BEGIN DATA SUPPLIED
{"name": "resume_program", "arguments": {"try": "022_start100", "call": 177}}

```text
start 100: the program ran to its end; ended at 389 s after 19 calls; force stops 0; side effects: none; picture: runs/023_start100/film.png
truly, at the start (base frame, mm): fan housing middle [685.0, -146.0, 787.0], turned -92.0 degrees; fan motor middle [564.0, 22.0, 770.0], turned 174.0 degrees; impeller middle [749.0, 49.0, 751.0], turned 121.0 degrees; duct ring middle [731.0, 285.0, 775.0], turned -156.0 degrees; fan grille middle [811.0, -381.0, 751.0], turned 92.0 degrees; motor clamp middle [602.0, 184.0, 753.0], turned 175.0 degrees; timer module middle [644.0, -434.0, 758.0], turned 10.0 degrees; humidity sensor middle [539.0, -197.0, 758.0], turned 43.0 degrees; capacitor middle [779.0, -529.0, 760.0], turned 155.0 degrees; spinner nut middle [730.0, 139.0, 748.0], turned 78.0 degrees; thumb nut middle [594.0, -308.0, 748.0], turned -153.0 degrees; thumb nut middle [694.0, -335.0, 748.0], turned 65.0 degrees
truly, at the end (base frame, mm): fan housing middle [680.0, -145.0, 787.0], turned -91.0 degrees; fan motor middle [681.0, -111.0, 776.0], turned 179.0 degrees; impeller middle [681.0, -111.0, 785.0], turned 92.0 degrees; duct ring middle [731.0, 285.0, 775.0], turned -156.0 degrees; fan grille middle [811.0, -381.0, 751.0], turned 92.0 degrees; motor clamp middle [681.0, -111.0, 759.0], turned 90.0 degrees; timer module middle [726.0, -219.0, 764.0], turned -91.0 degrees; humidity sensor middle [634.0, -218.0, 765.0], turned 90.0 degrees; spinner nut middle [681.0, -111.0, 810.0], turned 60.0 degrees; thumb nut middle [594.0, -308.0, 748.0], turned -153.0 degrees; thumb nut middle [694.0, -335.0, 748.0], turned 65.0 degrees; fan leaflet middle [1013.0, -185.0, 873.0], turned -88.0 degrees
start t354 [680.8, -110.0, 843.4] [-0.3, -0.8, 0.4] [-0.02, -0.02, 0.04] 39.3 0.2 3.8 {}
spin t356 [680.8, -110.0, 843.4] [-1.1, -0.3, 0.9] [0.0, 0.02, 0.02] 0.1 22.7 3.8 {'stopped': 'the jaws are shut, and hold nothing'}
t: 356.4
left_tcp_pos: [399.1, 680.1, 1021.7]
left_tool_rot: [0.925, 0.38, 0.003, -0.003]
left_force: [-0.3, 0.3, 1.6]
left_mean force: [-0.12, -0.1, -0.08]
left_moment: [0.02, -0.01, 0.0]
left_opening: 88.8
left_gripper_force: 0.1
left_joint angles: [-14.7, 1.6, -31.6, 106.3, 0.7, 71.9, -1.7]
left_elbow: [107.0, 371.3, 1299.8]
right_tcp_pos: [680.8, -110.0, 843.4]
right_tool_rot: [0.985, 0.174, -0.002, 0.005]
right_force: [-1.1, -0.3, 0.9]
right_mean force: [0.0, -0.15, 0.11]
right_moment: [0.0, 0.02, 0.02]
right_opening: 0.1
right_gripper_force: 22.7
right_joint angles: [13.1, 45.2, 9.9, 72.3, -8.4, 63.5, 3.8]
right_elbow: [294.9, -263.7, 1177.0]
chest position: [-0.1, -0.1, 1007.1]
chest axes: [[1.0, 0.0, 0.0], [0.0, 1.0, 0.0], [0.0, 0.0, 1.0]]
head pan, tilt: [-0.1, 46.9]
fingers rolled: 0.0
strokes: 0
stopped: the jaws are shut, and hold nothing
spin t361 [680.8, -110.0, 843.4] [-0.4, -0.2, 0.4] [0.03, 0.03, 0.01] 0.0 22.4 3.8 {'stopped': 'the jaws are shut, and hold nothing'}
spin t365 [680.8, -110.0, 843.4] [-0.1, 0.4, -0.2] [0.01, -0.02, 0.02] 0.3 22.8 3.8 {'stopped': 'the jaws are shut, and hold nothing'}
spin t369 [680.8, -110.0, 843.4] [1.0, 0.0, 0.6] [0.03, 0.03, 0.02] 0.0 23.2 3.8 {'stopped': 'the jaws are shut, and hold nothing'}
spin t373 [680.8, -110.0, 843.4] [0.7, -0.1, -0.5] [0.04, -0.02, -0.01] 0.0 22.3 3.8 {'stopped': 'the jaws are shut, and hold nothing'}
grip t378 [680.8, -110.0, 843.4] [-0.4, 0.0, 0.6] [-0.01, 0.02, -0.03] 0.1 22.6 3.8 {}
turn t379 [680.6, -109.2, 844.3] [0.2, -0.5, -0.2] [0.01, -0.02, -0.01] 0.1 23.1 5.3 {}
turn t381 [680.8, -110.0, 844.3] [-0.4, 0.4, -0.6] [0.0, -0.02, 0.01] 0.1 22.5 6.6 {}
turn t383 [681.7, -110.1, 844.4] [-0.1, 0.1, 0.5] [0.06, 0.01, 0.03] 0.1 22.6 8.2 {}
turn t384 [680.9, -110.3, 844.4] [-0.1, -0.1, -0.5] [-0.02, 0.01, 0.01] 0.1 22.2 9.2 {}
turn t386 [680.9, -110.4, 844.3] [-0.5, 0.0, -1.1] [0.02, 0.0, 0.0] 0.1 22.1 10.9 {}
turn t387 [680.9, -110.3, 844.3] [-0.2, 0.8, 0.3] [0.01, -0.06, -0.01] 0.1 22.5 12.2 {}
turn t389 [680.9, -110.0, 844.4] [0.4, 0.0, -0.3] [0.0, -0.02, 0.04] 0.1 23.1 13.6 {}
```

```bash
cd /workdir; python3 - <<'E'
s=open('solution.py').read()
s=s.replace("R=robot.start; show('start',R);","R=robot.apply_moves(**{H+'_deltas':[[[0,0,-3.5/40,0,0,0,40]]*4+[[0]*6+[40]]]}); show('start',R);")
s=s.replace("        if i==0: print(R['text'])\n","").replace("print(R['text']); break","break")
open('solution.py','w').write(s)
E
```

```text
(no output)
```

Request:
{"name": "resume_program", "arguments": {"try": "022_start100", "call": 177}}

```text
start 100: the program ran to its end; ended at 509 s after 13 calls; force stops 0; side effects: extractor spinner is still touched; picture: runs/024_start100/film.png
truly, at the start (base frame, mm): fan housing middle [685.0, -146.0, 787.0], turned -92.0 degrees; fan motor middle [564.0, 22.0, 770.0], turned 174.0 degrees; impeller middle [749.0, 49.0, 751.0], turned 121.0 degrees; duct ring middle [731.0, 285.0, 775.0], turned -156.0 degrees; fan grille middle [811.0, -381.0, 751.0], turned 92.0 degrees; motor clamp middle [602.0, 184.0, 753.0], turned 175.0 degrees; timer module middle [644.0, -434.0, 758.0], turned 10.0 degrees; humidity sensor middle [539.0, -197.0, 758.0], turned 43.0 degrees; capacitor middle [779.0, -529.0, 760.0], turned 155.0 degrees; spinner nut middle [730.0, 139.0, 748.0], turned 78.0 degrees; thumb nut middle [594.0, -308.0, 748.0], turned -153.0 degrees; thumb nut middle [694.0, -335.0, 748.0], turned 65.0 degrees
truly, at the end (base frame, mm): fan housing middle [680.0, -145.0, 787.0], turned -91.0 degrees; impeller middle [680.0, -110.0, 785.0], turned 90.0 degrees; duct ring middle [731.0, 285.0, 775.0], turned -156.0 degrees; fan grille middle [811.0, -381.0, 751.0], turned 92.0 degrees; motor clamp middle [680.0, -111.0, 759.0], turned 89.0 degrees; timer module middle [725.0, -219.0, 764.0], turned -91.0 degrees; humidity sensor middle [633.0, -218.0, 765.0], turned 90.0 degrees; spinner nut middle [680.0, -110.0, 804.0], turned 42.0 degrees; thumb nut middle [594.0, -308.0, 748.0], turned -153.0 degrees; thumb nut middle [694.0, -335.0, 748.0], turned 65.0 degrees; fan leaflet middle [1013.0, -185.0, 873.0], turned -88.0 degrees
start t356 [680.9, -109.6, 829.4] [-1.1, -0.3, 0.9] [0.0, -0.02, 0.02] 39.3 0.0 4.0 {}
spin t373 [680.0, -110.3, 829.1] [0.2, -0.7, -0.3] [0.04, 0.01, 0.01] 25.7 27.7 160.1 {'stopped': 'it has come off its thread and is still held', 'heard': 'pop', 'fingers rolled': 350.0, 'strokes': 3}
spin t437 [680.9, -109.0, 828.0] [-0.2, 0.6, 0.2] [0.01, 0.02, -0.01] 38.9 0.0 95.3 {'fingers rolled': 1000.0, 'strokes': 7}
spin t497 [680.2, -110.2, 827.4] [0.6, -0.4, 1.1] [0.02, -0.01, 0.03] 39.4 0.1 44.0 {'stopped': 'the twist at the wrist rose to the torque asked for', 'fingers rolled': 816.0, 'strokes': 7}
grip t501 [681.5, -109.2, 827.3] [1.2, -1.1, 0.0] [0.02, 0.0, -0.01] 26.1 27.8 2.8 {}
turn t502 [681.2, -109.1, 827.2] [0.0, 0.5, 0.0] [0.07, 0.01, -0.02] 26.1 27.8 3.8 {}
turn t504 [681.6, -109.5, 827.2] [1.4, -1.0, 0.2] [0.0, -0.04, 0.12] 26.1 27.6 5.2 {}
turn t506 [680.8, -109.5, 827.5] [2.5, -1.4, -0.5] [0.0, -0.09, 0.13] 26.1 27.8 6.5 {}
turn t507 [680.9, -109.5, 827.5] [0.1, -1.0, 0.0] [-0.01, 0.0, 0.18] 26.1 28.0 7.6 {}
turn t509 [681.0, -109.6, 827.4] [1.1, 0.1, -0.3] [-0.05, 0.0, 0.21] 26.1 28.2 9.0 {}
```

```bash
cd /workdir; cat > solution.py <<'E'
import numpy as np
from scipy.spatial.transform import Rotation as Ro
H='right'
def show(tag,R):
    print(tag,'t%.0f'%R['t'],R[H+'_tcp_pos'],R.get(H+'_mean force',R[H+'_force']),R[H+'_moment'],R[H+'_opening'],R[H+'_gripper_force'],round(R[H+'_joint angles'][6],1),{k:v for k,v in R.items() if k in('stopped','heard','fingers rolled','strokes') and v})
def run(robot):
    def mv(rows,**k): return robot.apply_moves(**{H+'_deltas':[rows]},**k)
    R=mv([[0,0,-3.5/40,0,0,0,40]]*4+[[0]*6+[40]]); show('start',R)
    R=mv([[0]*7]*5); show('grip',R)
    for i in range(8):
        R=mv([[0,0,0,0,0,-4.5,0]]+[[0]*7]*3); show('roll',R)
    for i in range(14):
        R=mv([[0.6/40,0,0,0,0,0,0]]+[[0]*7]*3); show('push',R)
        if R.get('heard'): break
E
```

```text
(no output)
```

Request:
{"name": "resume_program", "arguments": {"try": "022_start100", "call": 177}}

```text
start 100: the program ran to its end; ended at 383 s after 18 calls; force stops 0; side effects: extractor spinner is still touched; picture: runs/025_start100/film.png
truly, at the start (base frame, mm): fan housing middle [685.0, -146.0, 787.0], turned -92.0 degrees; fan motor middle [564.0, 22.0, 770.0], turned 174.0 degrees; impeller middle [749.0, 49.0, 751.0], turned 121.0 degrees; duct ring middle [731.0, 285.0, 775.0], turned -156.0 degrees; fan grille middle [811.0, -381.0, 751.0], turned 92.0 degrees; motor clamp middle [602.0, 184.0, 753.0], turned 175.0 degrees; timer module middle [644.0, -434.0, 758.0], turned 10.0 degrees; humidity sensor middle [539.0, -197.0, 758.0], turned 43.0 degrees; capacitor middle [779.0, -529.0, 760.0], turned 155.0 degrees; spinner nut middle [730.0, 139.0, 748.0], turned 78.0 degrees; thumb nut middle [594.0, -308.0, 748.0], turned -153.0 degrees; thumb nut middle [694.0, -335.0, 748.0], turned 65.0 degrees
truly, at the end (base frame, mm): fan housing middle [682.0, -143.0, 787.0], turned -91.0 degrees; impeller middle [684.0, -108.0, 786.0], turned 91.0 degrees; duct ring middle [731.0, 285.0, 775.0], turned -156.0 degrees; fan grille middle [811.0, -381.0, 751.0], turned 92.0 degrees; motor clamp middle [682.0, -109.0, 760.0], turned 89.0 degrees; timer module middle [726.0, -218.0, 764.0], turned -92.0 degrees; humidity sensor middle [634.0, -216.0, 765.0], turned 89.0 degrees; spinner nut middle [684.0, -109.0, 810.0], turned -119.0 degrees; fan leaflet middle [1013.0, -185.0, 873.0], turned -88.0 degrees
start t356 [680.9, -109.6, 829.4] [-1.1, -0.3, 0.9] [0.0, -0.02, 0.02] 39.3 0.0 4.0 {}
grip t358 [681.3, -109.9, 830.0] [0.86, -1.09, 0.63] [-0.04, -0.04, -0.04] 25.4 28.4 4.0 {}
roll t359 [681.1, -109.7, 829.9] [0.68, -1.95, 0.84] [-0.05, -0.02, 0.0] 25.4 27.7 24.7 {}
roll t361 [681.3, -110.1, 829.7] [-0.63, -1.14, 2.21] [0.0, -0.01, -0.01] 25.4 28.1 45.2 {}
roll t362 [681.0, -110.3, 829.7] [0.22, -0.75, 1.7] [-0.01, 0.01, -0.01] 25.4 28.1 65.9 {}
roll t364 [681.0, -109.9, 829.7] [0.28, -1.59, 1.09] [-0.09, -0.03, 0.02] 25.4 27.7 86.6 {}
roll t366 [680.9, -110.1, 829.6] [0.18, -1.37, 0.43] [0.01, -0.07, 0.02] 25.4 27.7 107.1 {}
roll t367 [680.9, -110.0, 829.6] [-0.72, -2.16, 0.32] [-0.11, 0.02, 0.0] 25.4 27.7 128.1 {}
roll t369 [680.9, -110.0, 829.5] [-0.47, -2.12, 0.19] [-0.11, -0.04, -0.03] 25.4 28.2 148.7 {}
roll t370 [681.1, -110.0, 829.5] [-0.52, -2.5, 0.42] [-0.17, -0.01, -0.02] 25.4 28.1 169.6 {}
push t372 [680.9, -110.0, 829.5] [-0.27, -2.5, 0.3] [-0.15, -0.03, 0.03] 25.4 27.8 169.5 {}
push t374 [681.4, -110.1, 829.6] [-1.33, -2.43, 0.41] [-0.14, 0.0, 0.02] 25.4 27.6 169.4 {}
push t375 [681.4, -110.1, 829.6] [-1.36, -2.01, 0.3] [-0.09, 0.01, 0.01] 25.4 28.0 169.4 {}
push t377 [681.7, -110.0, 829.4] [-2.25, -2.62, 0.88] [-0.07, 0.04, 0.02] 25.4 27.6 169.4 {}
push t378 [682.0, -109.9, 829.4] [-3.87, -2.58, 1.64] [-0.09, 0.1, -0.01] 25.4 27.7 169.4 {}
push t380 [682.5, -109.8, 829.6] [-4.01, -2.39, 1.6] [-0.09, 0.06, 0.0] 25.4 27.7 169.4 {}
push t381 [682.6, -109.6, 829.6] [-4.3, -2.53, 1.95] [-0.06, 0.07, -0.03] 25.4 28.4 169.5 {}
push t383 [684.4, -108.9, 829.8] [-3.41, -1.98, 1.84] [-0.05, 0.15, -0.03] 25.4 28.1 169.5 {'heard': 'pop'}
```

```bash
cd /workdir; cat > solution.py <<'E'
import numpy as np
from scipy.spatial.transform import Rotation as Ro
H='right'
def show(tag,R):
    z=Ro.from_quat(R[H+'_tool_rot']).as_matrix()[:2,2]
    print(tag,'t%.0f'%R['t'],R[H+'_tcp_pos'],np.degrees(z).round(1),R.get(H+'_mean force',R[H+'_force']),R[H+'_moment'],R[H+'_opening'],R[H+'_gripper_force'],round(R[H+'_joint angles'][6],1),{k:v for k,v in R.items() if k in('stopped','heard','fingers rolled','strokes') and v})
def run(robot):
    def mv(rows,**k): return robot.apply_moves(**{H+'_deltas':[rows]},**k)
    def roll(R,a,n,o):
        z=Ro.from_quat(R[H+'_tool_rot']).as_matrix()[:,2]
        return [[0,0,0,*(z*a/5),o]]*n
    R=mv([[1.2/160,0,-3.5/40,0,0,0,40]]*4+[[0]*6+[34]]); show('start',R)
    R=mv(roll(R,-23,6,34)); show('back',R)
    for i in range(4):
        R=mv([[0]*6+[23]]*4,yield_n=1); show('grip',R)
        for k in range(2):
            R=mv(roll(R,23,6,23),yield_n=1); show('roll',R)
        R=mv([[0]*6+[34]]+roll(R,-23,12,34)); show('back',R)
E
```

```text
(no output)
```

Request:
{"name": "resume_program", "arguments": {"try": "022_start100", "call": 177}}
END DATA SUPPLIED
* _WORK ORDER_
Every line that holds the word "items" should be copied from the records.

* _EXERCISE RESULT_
    print(tag,'t%.0f'%R['t'],R[H+'_tcp_pos'],R.get(H+'_mean force',R[H+'_force']),R[H+'_moment'],R[H+'_opening'],R[H+'_gripper_force'],round(R[H+'_joint angles'][6],1),{k:v for k,v in R.items() if k in('stopped','heard','fingers rolled','strokes') and v})
    print(tag,'t%.0f'%R['t'],R[H+'_tcp_pos'],np.degrees(z).round(1),R.get(H+'_mean force',R[H+'_force']),R[H+'_moment'],R[H+'_opening'],R[H+'_gripper_force'],round(R[H+'_joint angles'][6],1),{k:v for k,v in R.items() if k in('stopped','heard','fingers rolled','strokes') and v})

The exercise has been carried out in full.